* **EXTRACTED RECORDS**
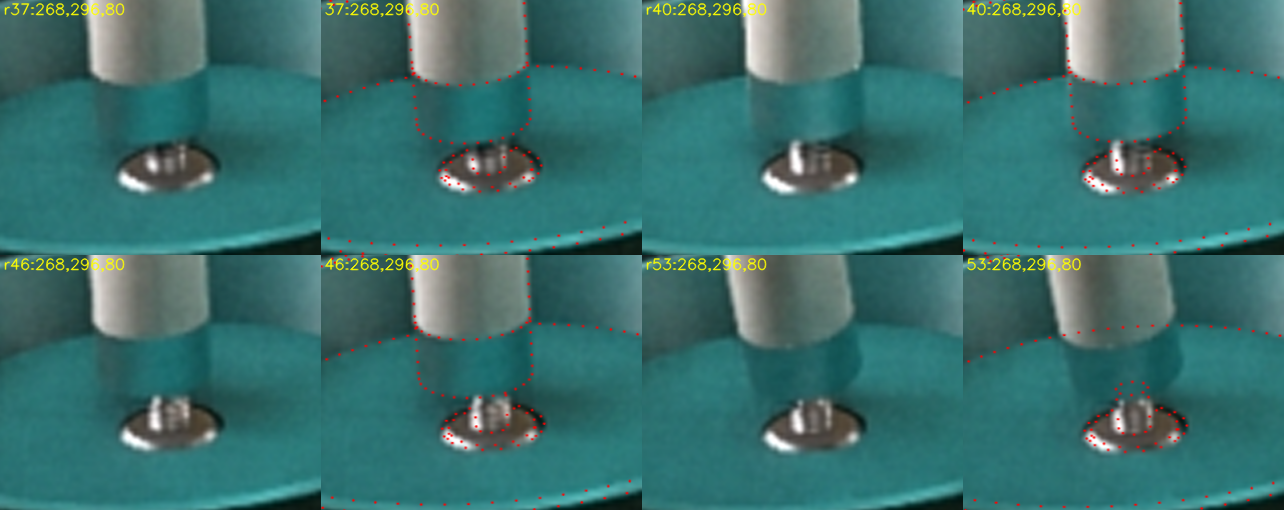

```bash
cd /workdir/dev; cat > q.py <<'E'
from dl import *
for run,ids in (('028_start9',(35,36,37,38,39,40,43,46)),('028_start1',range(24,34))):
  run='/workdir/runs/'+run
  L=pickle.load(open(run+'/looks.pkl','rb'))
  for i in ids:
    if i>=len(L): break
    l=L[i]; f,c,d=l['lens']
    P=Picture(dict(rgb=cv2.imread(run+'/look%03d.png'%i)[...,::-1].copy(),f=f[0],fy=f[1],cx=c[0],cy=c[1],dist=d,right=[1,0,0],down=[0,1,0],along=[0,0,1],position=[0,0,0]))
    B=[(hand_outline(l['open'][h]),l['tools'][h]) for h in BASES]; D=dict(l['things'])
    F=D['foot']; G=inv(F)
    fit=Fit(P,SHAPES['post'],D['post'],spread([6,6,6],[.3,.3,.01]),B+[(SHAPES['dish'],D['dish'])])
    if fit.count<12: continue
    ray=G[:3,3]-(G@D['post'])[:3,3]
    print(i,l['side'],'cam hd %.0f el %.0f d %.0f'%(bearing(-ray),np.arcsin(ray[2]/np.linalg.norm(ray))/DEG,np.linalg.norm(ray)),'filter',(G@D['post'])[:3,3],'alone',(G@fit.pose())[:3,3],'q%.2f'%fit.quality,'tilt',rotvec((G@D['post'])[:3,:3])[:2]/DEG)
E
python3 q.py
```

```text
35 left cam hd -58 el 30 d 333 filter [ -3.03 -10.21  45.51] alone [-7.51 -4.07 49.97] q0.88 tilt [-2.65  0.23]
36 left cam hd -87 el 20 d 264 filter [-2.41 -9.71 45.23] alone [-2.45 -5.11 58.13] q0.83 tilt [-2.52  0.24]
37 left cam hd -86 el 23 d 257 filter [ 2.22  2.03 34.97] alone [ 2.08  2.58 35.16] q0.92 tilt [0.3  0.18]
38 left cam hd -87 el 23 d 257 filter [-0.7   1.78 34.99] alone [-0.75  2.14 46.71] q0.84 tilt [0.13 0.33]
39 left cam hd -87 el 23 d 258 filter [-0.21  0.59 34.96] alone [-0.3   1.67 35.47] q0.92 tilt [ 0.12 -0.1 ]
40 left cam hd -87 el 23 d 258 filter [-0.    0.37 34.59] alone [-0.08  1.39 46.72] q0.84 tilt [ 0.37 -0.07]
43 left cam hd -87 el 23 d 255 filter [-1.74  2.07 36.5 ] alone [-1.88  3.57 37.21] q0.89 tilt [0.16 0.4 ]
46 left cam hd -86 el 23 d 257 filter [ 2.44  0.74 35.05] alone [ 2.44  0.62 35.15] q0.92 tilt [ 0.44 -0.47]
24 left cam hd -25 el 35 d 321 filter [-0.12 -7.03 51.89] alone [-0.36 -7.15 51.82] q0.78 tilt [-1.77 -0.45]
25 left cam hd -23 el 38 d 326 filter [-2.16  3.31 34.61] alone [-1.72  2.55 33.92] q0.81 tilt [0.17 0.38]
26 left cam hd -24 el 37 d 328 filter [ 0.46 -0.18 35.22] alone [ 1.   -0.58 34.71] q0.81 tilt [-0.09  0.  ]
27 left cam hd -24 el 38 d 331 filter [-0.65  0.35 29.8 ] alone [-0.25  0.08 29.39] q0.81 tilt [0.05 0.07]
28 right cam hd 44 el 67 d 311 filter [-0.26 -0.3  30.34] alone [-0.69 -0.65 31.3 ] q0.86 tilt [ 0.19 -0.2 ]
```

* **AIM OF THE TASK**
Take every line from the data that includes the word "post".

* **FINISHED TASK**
    fit=Fit(P,SHAPES['post'],D['post'],spread([6,6,6],[.3,.3,.01]),B+[(SHAPES['dish'],D['dish'])])
    ray=G[:3,3]-(G@D['post'])[:3,3]
    print(i,l['side'],'cam hd %.0f el %.0f d %.0f'%(bearing(-ray),np.arcsin(ray[2]/np.linalg.norm(ray))/DEG,np.linalg.norm(ray)),'filter',(G@D['post'])[:3,3],'alone',(G@fit.pose())[:3,3],'q%.2f'%fit.quality,'tilt',rotvec((G@D['post'])[:3,:3])[:2]/DEG)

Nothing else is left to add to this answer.